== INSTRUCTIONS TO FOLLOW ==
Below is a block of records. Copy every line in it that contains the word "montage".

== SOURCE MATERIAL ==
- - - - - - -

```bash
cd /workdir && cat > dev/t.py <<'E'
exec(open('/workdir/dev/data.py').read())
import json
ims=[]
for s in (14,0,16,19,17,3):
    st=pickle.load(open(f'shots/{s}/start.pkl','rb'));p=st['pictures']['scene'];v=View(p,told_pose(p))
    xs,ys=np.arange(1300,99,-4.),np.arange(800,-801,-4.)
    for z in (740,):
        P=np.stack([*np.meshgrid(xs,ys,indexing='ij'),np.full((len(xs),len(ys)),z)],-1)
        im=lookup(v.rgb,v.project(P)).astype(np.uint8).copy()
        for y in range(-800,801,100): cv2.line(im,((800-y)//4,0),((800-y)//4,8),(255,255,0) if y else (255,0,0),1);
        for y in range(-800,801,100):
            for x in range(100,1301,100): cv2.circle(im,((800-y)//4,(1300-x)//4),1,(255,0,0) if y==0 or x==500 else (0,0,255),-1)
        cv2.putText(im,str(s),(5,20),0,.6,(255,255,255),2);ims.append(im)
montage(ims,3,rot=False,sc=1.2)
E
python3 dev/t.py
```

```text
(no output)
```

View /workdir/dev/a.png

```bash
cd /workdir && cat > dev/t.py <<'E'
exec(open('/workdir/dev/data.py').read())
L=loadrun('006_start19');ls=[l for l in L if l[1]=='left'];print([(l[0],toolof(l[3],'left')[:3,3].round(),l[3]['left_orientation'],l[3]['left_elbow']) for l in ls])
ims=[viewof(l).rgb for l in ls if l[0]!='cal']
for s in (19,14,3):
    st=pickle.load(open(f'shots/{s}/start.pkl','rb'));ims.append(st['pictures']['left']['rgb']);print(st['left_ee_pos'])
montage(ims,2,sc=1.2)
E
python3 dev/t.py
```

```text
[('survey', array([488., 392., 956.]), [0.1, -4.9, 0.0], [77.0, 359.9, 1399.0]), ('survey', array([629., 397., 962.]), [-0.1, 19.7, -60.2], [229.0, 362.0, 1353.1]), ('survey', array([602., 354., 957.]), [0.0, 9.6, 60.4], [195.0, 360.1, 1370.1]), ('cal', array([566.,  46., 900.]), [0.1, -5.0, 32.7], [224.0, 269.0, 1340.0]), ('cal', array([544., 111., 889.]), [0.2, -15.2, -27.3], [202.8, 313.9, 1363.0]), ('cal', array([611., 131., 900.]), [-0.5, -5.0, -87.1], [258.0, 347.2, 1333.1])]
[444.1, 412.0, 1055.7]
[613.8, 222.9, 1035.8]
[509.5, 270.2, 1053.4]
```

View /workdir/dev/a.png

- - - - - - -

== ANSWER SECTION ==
montage(ims,3,rot=False,sc=1.2)
montage(ims,2,sc=1.2)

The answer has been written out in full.